When I first started my speaking career,
they said, oh, Neil, we want to put you in this like budget range.
I was like, that sounds high.
Who's in there?
They're like, oh, New York Times bestseller,
Olympic athletes, blah, blah.
I was like, what about the lowest range?
they're like, oh, here's a bunch of people in that.
And I was like, I never heard of those people.
Put me in that.
Yeah, put me in that.
I'm going to get a speaking gig every two days.
Instead of speaking for a thousand people in Vegas, I was speaking to like 25 people in a boardroom.
Guess what?
Now I think I can do it.
My self-concept goes up and it stays up as I move to larger and larger stages or venues.

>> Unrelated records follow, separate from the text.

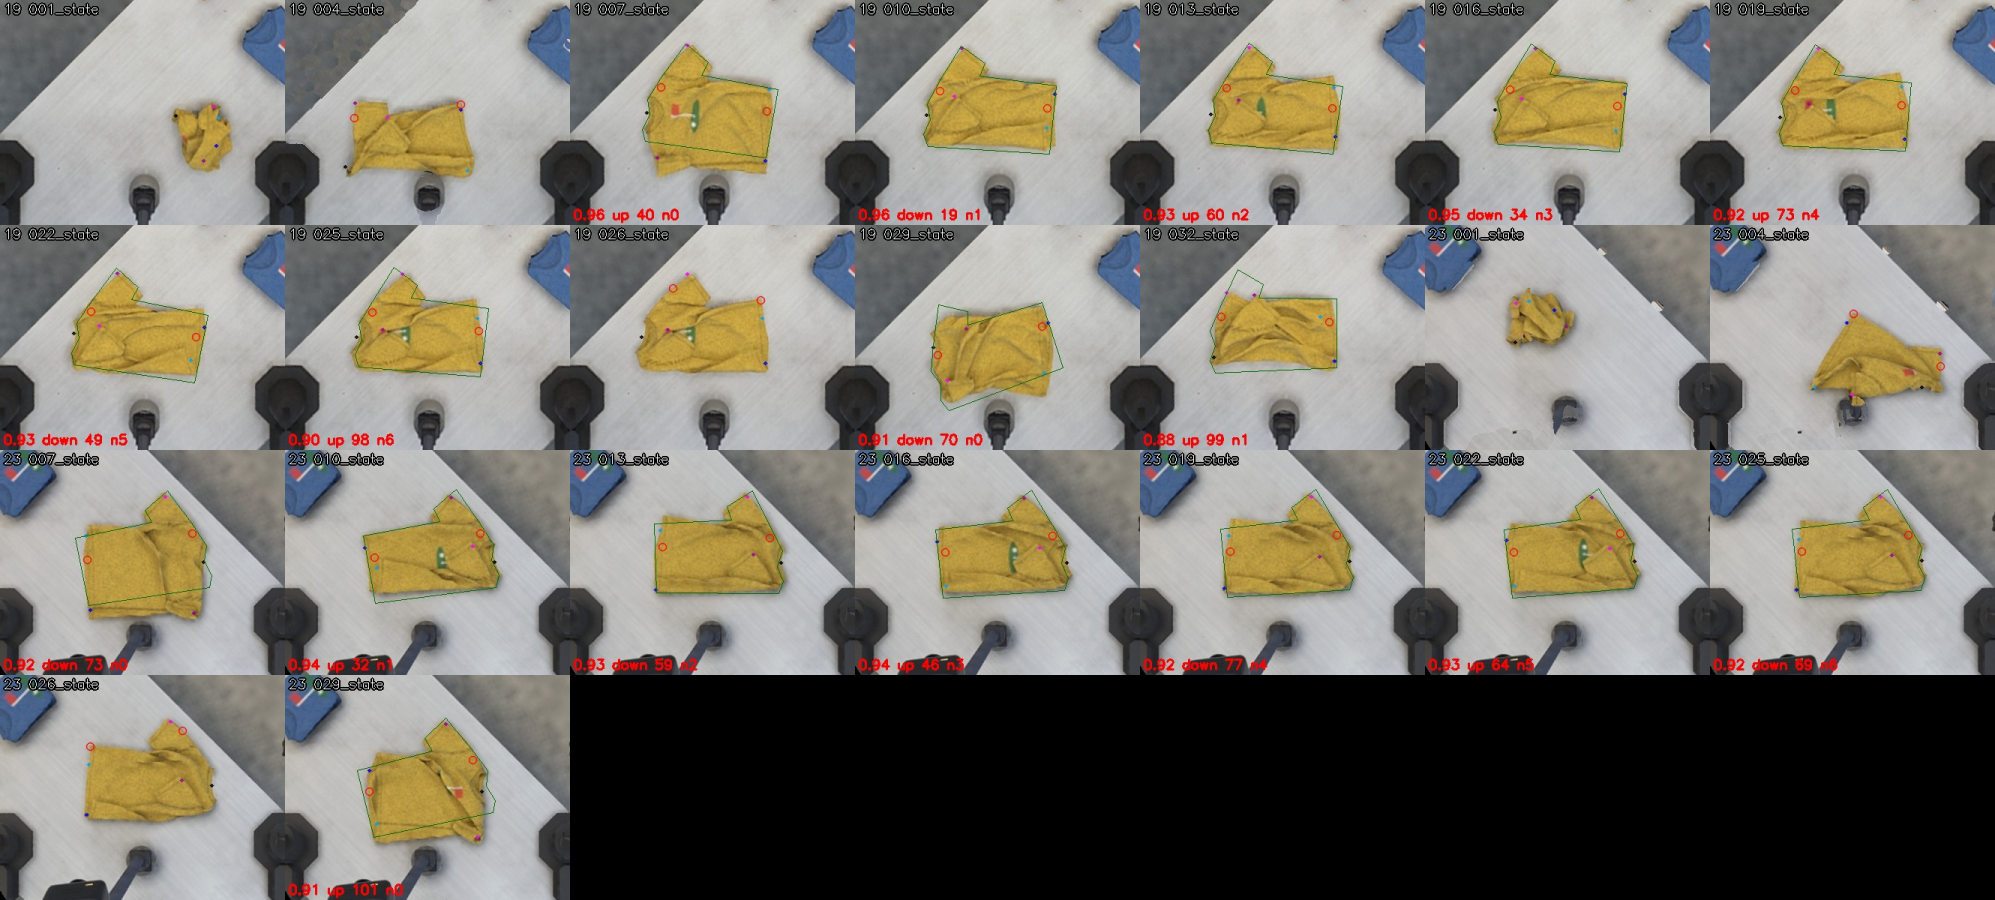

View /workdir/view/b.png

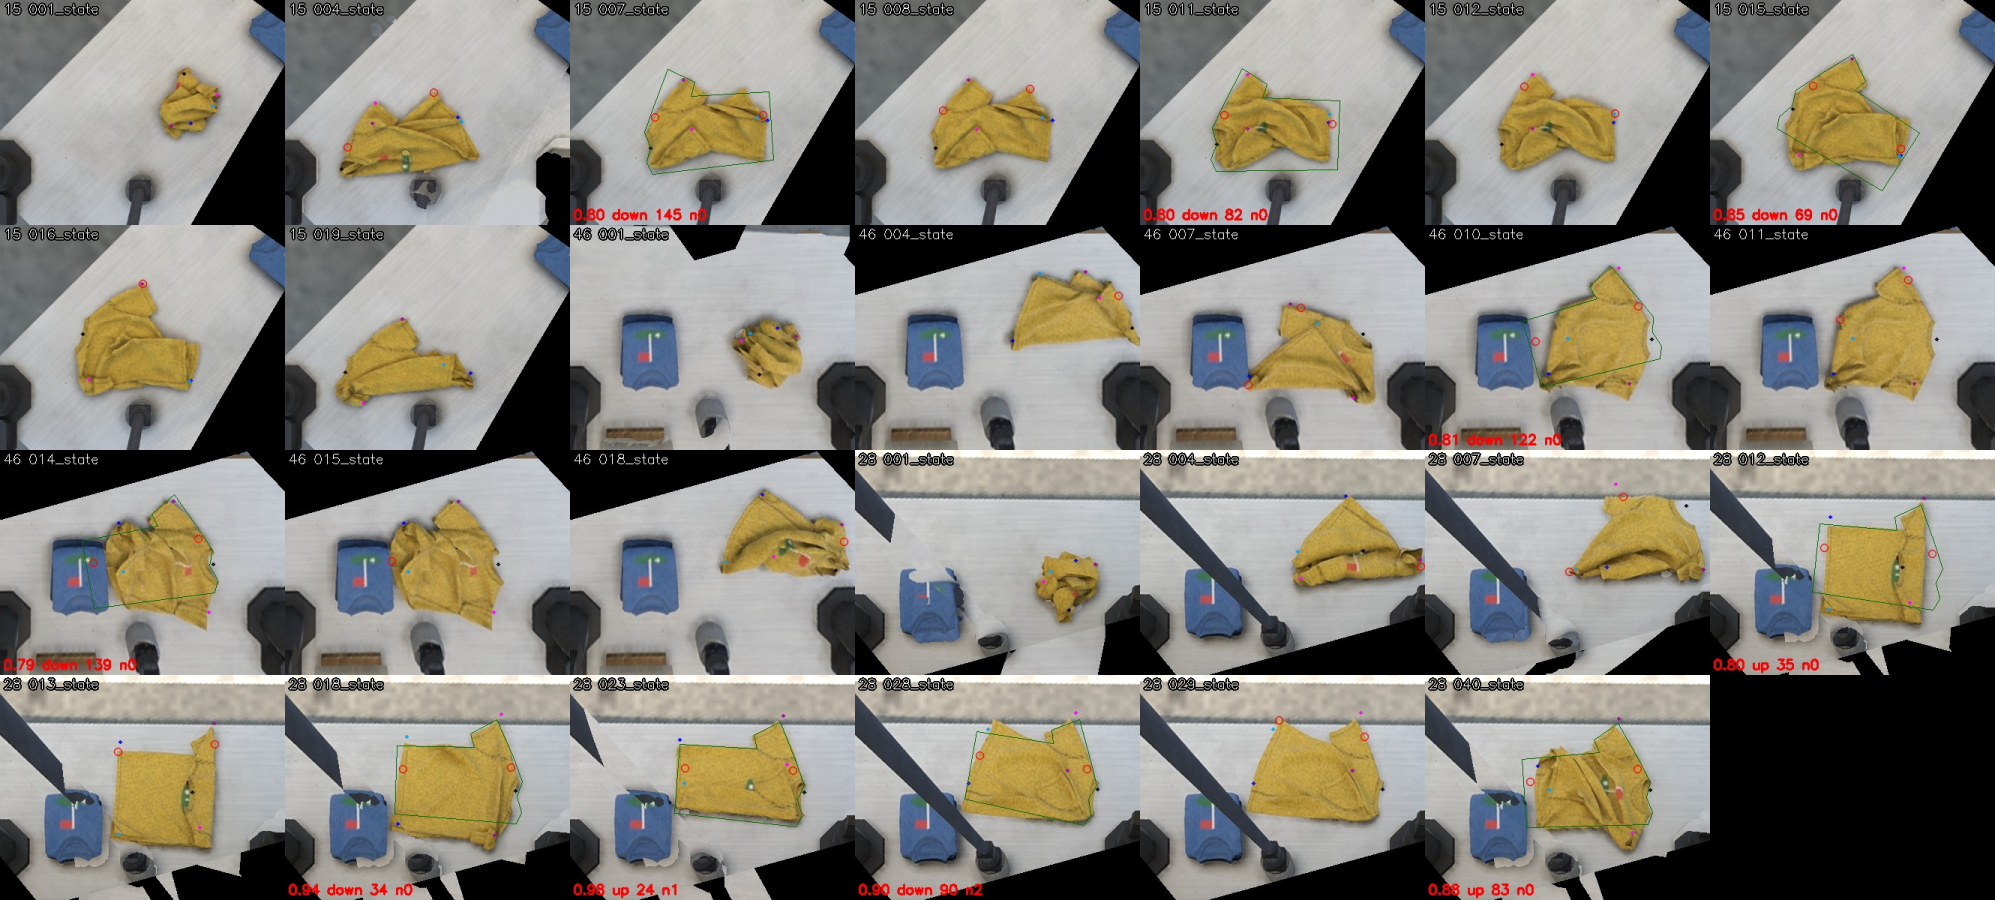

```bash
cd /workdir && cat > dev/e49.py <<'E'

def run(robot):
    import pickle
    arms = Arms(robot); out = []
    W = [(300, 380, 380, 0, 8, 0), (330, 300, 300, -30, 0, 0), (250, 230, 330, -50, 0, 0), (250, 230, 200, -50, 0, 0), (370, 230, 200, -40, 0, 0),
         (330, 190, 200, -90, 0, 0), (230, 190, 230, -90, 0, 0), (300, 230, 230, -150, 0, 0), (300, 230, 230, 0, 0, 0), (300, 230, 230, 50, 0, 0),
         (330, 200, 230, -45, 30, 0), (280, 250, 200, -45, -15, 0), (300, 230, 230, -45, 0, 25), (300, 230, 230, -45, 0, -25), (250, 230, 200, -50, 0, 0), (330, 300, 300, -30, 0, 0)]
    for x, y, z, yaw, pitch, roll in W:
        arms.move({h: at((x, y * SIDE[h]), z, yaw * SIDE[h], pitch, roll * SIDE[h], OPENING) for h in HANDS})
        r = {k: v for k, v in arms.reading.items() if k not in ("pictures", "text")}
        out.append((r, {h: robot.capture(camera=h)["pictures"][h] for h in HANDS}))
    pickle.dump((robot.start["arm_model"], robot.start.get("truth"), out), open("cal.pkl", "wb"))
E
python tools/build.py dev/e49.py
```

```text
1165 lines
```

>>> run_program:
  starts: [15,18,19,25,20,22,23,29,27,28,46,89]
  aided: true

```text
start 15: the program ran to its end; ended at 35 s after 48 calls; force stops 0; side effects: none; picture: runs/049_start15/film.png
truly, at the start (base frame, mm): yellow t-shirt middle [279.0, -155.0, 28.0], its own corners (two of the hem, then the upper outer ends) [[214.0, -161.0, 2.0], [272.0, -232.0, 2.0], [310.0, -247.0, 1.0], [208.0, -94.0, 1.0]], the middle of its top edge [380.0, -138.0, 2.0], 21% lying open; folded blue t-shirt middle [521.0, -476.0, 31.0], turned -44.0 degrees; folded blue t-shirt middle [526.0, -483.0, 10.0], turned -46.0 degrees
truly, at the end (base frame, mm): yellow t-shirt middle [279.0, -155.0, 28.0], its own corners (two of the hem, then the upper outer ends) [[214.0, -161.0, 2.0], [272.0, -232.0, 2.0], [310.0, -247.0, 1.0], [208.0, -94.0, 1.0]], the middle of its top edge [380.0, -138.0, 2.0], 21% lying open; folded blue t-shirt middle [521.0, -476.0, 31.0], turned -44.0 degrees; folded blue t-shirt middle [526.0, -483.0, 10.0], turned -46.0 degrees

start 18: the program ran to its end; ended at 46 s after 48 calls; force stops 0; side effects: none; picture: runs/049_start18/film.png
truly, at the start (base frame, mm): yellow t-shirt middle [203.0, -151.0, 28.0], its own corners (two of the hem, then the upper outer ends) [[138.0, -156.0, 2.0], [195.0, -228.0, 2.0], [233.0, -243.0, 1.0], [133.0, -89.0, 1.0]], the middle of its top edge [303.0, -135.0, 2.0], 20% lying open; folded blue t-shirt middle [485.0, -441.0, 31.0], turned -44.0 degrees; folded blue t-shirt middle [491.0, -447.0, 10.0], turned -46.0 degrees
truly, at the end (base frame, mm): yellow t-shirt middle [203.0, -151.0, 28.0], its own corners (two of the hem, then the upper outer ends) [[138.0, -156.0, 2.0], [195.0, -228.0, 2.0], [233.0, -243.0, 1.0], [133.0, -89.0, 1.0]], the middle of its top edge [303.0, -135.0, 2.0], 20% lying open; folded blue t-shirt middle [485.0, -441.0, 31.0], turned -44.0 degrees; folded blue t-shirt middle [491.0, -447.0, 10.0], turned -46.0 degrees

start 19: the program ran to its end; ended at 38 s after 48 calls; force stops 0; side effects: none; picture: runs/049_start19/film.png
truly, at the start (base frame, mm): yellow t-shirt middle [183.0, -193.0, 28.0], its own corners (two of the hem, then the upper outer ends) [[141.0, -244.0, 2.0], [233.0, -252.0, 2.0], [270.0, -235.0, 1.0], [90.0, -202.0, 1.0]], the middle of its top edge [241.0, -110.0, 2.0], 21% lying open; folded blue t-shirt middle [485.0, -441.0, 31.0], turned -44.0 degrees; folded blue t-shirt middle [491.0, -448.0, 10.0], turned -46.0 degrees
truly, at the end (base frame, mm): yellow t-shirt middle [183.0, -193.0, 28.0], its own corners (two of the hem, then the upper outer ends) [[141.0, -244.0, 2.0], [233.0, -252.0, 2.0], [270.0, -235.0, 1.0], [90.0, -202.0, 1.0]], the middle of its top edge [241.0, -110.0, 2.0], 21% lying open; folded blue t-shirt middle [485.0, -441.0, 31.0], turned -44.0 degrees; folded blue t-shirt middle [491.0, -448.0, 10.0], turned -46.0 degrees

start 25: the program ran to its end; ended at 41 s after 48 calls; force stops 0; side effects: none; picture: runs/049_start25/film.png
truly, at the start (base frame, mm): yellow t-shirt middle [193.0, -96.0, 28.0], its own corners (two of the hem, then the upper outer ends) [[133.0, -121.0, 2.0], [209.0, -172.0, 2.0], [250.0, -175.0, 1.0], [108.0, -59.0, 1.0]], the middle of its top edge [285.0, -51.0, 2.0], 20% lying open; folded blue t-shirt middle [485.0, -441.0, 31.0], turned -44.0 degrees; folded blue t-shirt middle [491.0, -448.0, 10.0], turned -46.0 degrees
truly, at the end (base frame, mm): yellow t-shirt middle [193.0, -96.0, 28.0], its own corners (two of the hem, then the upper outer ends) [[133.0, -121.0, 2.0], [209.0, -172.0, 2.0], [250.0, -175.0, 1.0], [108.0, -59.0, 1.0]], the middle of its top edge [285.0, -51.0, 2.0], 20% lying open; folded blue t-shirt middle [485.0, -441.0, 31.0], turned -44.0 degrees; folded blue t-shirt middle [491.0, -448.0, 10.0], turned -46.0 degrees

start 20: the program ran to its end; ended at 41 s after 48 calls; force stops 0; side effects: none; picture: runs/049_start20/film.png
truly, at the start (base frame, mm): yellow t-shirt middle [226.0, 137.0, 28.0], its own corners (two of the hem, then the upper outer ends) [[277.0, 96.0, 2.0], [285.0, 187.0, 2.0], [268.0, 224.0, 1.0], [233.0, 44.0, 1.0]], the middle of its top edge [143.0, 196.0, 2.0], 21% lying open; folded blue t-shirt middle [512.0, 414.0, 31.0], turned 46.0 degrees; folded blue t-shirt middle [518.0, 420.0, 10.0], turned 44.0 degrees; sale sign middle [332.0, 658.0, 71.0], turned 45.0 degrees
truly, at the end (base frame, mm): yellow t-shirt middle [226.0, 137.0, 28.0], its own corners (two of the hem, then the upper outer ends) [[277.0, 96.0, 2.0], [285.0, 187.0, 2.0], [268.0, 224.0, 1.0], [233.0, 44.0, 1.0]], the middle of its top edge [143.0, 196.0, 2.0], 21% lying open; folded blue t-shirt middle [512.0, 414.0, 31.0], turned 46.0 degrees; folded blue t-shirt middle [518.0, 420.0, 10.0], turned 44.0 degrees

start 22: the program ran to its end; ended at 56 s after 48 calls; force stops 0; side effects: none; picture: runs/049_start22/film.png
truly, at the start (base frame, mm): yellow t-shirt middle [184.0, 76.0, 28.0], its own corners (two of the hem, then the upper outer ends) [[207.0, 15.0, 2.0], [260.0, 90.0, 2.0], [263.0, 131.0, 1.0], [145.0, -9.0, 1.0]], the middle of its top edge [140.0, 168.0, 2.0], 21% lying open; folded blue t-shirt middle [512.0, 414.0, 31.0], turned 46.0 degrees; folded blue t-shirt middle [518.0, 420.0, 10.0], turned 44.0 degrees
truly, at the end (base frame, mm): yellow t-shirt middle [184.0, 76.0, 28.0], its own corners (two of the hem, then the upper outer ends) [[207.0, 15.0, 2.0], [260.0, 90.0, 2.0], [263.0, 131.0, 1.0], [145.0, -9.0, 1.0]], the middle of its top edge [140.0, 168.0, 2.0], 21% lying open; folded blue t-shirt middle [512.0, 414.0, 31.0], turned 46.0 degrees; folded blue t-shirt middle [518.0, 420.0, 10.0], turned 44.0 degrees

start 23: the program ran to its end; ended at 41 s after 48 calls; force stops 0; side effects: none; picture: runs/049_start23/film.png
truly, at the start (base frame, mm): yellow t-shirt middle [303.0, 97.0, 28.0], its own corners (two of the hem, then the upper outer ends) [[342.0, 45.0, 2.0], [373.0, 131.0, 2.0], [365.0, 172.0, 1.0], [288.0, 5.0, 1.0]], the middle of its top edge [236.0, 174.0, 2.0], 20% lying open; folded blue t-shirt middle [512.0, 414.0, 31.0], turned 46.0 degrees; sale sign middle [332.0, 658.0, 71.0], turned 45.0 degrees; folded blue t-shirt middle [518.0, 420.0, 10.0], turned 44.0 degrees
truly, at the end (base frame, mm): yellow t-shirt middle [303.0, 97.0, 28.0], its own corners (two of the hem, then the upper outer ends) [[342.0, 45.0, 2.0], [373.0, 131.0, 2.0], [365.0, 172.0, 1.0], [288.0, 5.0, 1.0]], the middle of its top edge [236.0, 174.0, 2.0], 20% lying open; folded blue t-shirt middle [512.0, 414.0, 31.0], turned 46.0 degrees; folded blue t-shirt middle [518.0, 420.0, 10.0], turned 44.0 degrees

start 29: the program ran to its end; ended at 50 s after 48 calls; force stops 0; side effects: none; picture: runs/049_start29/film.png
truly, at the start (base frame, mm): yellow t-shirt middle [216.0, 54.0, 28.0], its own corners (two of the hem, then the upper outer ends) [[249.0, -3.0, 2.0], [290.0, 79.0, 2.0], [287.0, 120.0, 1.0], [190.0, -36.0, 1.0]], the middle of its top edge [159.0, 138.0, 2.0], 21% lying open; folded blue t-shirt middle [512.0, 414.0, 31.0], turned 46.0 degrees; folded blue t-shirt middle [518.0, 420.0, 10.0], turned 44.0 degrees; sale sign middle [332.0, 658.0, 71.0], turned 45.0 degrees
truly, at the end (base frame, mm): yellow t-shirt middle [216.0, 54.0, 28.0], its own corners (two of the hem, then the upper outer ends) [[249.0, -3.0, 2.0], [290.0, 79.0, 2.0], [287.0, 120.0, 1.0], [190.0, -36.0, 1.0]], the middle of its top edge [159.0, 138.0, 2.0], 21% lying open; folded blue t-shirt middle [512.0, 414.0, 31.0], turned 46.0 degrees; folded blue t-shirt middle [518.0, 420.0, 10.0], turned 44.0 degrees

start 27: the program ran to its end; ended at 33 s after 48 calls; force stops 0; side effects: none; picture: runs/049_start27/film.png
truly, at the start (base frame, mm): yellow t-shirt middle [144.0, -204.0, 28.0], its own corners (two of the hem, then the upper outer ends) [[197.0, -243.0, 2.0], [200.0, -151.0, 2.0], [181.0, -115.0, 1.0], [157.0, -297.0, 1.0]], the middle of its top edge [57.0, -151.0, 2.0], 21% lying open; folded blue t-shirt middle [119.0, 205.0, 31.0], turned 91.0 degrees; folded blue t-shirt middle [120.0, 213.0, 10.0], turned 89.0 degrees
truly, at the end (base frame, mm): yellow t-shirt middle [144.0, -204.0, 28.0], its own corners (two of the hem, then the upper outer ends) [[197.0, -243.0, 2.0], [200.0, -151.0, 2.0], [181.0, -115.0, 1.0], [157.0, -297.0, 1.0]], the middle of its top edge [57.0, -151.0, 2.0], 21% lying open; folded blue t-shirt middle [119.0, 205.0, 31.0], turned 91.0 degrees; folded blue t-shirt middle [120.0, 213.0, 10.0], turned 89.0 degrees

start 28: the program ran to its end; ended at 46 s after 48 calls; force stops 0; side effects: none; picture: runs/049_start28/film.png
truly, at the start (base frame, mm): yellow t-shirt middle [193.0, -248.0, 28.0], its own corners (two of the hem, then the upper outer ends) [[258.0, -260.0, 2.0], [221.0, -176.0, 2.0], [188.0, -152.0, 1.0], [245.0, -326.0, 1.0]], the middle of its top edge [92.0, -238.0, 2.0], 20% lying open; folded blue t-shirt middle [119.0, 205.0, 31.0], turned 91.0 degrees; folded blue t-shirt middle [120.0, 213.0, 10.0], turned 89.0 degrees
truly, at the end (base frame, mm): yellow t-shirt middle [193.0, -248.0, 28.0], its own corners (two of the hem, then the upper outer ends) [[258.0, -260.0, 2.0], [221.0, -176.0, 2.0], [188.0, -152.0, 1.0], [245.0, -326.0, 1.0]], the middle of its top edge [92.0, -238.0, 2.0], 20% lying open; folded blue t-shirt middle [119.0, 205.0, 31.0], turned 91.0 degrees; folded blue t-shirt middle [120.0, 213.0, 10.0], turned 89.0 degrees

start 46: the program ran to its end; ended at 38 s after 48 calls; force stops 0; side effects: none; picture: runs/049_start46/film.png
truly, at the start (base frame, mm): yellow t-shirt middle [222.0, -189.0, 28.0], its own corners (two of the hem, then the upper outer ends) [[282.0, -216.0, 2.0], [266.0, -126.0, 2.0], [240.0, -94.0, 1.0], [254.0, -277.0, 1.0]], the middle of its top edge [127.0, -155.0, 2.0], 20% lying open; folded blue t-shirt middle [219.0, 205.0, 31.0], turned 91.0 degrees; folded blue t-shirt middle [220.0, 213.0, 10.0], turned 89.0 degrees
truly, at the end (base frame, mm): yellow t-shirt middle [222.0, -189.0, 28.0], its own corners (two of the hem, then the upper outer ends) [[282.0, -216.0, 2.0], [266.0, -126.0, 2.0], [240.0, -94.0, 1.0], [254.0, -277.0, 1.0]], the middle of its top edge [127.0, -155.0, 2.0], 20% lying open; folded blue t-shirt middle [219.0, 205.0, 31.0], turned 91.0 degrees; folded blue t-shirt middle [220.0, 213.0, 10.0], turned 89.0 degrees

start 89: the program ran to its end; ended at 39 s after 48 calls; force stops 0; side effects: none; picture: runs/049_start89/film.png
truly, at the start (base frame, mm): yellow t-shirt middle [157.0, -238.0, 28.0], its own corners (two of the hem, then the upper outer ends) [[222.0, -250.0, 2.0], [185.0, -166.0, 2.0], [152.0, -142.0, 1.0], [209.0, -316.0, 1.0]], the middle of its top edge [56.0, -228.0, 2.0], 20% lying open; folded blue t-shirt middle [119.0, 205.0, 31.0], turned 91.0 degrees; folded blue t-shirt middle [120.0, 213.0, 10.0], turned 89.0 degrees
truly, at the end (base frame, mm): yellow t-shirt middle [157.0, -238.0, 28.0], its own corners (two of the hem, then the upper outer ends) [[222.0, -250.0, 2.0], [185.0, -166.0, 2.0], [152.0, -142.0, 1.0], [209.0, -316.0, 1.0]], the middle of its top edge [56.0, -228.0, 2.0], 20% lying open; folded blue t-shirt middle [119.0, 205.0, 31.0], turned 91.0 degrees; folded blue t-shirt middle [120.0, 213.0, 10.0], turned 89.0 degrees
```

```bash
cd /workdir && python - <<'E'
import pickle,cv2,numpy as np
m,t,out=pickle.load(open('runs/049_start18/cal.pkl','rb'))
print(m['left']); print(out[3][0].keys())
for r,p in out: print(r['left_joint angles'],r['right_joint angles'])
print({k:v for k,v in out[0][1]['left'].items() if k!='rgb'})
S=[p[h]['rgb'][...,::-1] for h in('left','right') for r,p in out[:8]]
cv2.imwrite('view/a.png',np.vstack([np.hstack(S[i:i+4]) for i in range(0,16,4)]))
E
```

Find small ponds where you can be a big fish.
You will help cure your anxiety.
The goal is into like, I'm not taking like brandish your ego and be like, you know, hot potato.
Like the goal is not to spike volleyball into like kindergarten foreheads here.
The goal is to help you convince yourself that you're good enough.
How do you improve your confidence?
Don't buy the $5 million condo that the thing in Manhattan starts at.
Buy a penthouse suite somewhere where you can be in Nezzo, Arizona.
Well, exactly.
Here's the question for your listeners.
Would you rather be a nine in a group of nines, a five in a group of nines, or a nine in a group of fives?
The research says that you should be a nine in a group of fives.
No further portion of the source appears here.